On 16 February, scientists in the UK identified another new variant of COVID-19 B.1.525, which appears similar to the South African 501.V2 variant and has been seen in other countries, including Denmark, Nigeria and the United States. B.1.525 had been listed as a 'variant under investigation' as it was too soon to say if it had to be added to the UK's list of variants of concern and whether mass testing for it had to happen. Ravi Gupta of the University of Cambridge has said the new variant appeared to have significant mutations already seen in some of the other new variants, which means its likely effect can be predicted. Public Health England has said there is no evidence that the mutations in the new variant make the virus more transmissible or cause severe disease.

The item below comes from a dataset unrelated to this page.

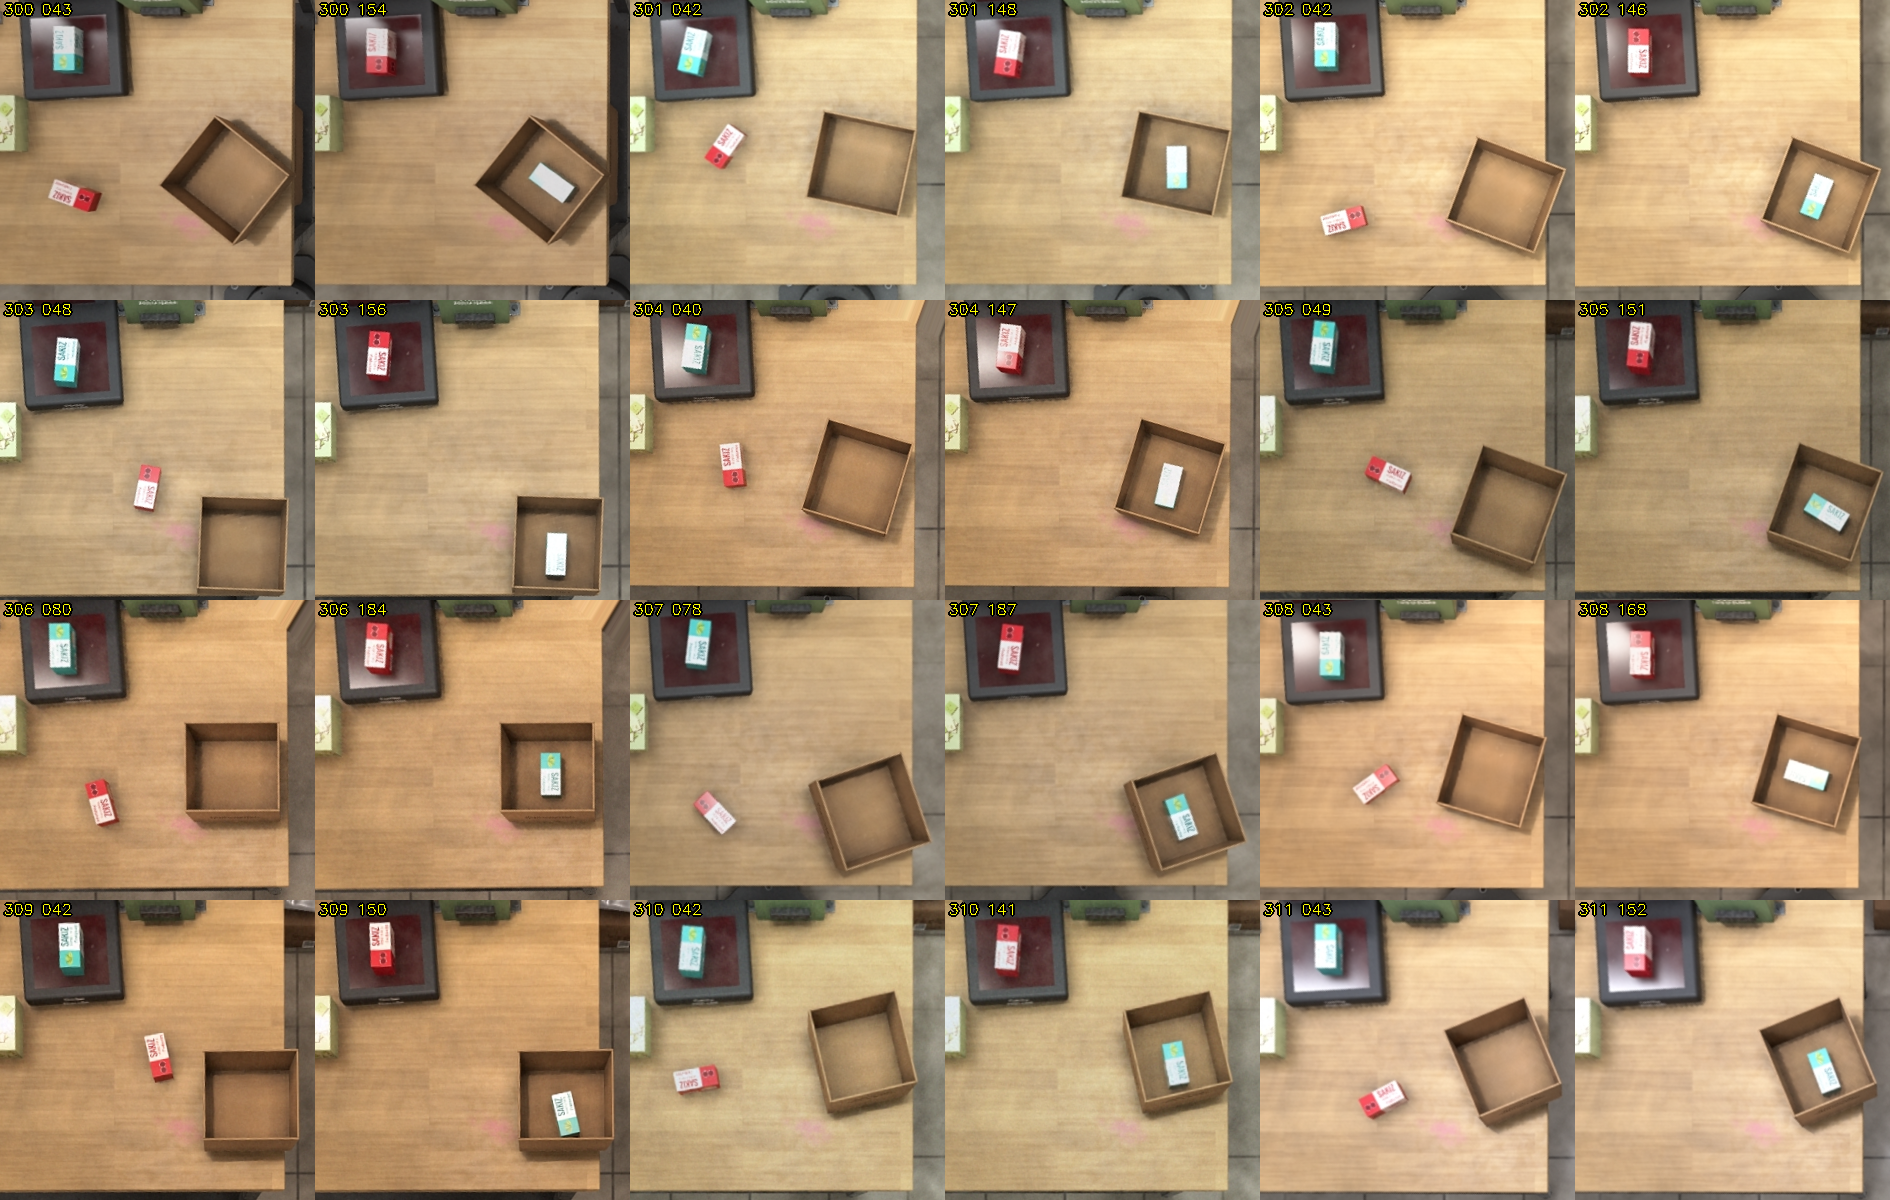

On 20 February, the government announced a new vaccination target, to offer all UK adults the first dose of a COVID-19 vaccine by the end of July, bringing a previous September target forward to the Summer.

On 22 February, Prime Minister Boris Johnson laid out a country-wide roadmap for lockdown lifting, including a four-step plan for England that would see all restrictions on social contact removed by 21 June at the earliest. Other UK leaders laid out plans for the lifting of restrictions for the other UK nations, including a plan for Scotland that would ultimately lead to the country returning to local restriction tiers, and additional reviews planned in the following weeks for Wales and Northern Ireland. While explaining the English plan, Johnson emphasised the "cautious but irreversible" nature of the plan, with easing determined by "data not dates", and delays to the roadmap being possible if the country failed to meet conditions on the state of the pandemic. Indicative dates in the announcement were:

- 8 March – schools re-open
- 29 March – two households or six people allowed to meet outdoors, travel permitted outside the local area
- 12 April – opening of non-essential retail and personal services, and other lockdown easing; this date was confirmed at a government press conference on 5 April.
- 17 May – most rules affecting outdoor social contact will be removed, two households or six people can meet indoors, indoor hospitality services can be provided and hotels can open; this date was confirmed at a government press conference on 10 May.
- 21 June (or later) – all limits on social contact removed.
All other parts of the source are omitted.